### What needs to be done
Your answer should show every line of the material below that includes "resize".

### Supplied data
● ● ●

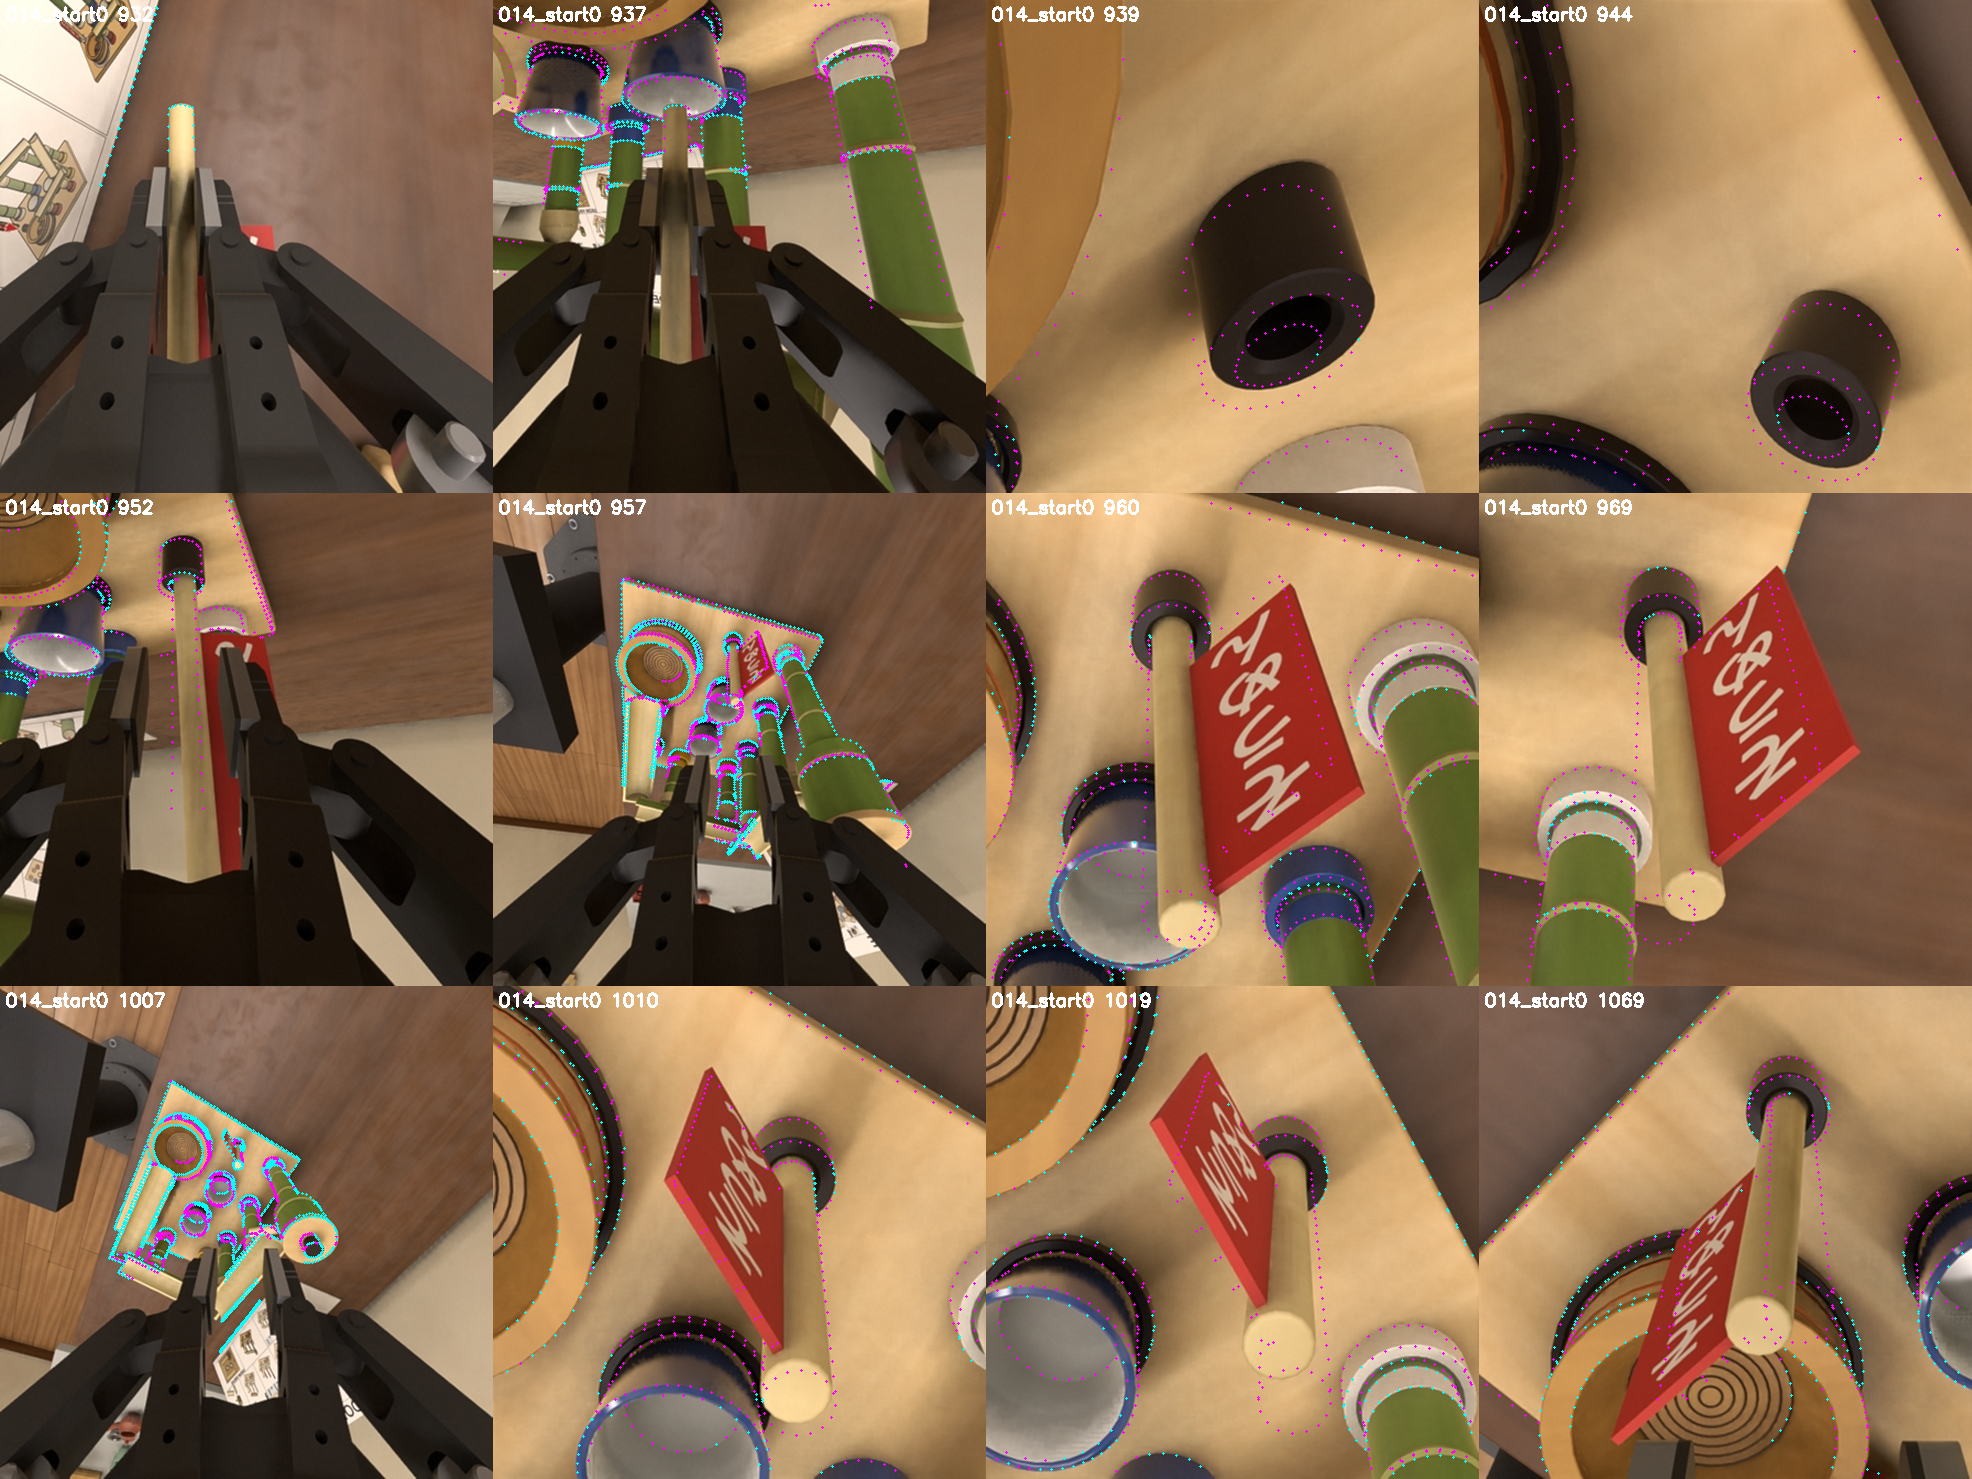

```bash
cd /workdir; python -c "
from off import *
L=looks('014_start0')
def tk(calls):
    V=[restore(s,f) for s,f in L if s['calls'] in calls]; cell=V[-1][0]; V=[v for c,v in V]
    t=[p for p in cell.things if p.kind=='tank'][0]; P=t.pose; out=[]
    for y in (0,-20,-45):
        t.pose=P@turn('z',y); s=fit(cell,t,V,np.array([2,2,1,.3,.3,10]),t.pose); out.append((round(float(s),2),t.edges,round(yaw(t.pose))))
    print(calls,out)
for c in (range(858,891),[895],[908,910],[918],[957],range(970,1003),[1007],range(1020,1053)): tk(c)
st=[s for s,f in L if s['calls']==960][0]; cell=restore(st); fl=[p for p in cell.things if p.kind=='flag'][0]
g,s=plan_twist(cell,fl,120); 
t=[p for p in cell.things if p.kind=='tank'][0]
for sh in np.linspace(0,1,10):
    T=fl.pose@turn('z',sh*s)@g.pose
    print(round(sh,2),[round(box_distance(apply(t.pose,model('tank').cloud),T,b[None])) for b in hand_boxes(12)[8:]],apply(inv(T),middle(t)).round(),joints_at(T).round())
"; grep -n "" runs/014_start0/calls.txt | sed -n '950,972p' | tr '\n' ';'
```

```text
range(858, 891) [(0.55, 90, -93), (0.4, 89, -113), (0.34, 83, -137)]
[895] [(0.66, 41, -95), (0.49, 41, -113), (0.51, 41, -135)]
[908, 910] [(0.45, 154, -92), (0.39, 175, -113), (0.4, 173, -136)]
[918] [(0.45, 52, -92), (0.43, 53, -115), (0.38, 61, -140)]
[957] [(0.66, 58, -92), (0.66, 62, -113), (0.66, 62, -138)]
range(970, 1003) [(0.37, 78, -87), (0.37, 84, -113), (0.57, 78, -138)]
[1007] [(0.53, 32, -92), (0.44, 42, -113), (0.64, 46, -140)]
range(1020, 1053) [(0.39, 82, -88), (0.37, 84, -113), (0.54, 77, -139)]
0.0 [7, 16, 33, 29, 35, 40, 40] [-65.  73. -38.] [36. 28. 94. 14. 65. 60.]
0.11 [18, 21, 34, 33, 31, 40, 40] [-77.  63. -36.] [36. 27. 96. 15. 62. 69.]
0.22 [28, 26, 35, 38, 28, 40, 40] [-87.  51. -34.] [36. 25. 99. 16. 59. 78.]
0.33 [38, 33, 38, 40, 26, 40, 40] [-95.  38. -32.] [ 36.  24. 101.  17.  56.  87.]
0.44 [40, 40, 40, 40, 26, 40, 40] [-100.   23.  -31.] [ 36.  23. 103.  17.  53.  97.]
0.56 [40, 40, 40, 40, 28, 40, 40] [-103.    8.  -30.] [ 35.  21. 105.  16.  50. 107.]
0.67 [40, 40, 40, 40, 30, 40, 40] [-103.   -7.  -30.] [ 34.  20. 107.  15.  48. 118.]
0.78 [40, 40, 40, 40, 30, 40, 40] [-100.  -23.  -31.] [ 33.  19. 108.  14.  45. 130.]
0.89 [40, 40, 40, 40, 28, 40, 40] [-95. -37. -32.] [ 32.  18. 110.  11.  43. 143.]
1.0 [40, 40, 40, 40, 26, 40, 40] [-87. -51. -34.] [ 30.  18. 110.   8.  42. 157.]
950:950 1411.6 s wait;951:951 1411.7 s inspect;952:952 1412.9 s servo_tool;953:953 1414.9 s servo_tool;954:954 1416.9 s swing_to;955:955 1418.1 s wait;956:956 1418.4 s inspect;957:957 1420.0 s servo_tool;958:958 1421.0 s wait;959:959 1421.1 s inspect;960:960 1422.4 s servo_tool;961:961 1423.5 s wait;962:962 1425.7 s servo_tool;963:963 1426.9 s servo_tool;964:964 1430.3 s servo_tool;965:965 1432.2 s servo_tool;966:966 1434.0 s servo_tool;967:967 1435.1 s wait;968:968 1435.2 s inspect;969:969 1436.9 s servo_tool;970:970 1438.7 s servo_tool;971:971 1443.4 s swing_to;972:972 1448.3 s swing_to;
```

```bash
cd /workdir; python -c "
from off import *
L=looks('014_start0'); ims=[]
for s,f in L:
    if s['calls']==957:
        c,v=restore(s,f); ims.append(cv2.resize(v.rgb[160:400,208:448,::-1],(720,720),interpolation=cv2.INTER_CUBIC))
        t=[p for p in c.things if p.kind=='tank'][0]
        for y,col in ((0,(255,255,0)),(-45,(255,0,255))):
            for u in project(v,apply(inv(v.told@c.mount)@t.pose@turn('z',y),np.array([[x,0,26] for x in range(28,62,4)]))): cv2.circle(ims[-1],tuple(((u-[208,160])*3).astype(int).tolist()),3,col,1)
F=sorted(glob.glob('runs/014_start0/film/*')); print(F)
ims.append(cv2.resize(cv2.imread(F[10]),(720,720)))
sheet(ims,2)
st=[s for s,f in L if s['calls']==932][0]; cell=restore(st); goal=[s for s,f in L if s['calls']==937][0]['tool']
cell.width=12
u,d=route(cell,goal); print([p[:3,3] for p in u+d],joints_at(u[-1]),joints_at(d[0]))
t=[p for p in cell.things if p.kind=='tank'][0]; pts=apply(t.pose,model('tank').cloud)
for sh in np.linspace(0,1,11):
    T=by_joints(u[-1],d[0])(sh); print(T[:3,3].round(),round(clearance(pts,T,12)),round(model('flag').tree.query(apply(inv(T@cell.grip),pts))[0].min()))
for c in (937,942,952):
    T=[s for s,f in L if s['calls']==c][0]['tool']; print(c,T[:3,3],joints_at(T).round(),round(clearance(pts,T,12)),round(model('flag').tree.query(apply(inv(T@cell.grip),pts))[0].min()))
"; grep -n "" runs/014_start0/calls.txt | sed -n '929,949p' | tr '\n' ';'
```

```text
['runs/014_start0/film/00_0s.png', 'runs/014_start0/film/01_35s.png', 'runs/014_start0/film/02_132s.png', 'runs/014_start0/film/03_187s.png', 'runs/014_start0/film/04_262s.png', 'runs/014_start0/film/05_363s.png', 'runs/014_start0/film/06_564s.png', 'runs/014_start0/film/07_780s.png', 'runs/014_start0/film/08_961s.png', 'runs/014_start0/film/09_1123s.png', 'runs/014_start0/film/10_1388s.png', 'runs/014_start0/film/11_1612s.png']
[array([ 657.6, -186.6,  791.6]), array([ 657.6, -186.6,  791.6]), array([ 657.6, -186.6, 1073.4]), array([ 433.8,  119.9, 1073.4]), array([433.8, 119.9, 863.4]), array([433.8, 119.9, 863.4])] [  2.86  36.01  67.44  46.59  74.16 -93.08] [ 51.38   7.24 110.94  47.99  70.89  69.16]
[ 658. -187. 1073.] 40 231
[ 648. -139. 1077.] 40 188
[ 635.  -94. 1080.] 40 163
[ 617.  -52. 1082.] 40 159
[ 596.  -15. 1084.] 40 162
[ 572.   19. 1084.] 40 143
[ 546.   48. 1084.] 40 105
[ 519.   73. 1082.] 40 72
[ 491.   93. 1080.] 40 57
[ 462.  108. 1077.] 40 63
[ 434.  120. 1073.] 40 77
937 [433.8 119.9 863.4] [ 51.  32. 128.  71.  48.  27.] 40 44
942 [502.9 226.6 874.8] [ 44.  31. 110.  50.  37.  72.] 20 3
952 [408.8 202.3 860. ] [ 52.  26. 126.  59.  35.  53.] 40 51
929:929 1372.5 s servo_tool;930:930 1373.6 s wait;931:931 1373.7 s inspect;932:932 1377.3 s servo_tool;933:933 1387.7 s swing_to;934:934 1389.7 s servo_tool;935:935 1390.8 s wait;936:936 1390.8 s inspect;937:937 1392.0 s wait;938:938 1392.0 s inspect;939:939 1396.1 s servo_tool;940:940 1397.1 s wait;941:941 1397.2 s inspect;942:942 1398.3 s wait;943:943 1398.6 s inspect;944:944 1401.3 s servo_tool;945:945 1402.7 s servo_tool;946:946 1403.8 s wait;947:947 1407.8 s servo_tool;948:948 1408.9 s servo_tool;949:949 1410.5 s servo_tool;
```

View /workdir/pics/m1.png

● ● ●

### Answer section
        c,v=restore(s,f); ims.append(cv2.resize(v.rgb[160:400,208:448,::-1],(720,720),interpolation=cv2.INTER_CUBIC))
ims.append(cv2.resize(cv2.imread(F[10]),(720,720)))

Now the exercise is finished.